16. Having regard to the aforesaid position in law, this Court is of the opinion that the life sentence which is awarded to the petitioners is for a period of their entire remaining life till their last breath and
the power to grant remission lies with the State Government. In view of the fact that the petitioners have completed about 20 years of sentence, this Court is of the opinion that the issue relating to release of the petitioners after granting the benefit of remission now needs to be considered by the competent authority of the State Government in accordance with law.
17. In view of the aforesaid discussion, it is quite vivid that the State Government was obliged to give a brief reason in order to demonstrate that the case of the petitioners has been considered. In this case also Presiding Officer has not recommended the remission of the petitioner vide memo dated 06.03.2003 (Annexure P/5) and the State Government has agreed with the recommendation of the learned Presiding Judge which has convicted the petitioners and rejected the application filed under Section 432(1) of the Cr.P.C. Unreasonably, it is contrary to the well settled law noticed hereinabove in this regard.
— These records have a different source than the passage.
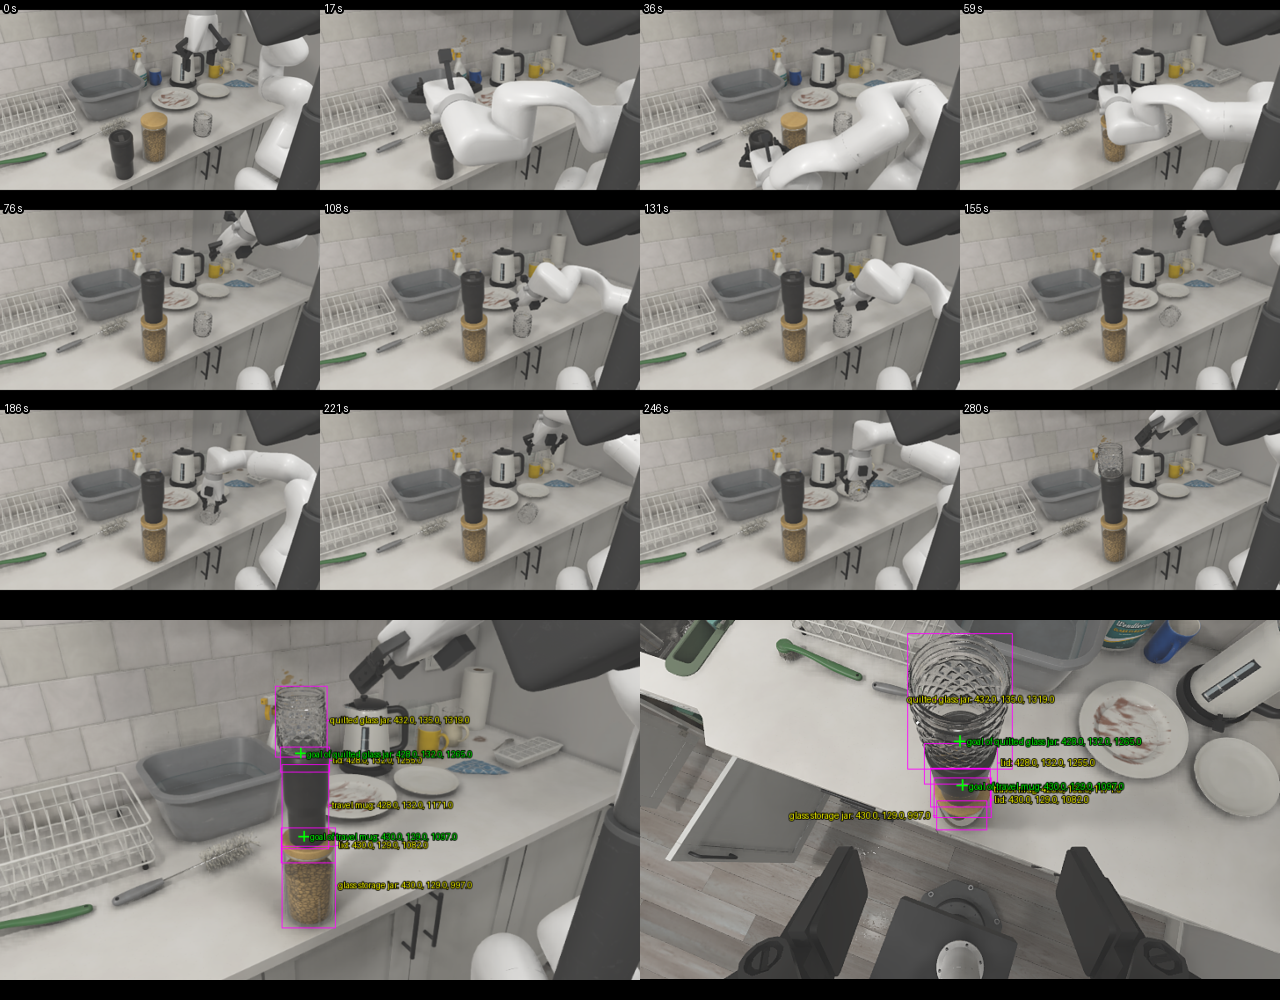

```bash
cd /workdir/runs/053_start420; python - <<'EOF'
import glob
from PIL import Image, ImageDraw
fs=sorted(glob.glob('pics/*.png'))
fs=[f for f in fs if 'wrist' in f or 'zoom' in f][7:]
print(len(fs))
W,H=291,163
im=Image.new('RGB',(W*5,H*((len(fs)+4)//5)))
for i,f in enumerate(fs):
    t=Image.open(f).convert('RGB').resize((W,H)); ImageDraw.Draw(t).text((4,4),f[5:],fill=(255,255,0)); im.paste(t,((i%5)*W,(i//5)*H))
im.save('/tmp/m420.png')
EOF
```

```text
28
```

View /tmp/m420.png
18. Accordingly, the order impugned is setaside and the matter is remitted to the State Government to reconsider and dispose of the application made by the petitioners for their premature release after calling the opinion of the Presiding Officer of the convicting Court, within a period of four weeks from the releasing of this Order. It shall be open to the State Government to reach to its own conclusion as to whether the benefit of premature release should be extended to the petitioners or not having regard to all the facts and circumstances of the case. State Government may also take into consideration the decision rendered by this Court in the matter of Amarnath Pandey V. State of Chhattisgarh & Others passed in W.P.(PIL) No. 78/2017, vide its order dated
02.05.2019.
19. It is made clear that this Court has not expressed any opinion on the merits of the matter.
20. With the aforesaid observation, the writ petition stands finally disposed of. No order as to cost(s).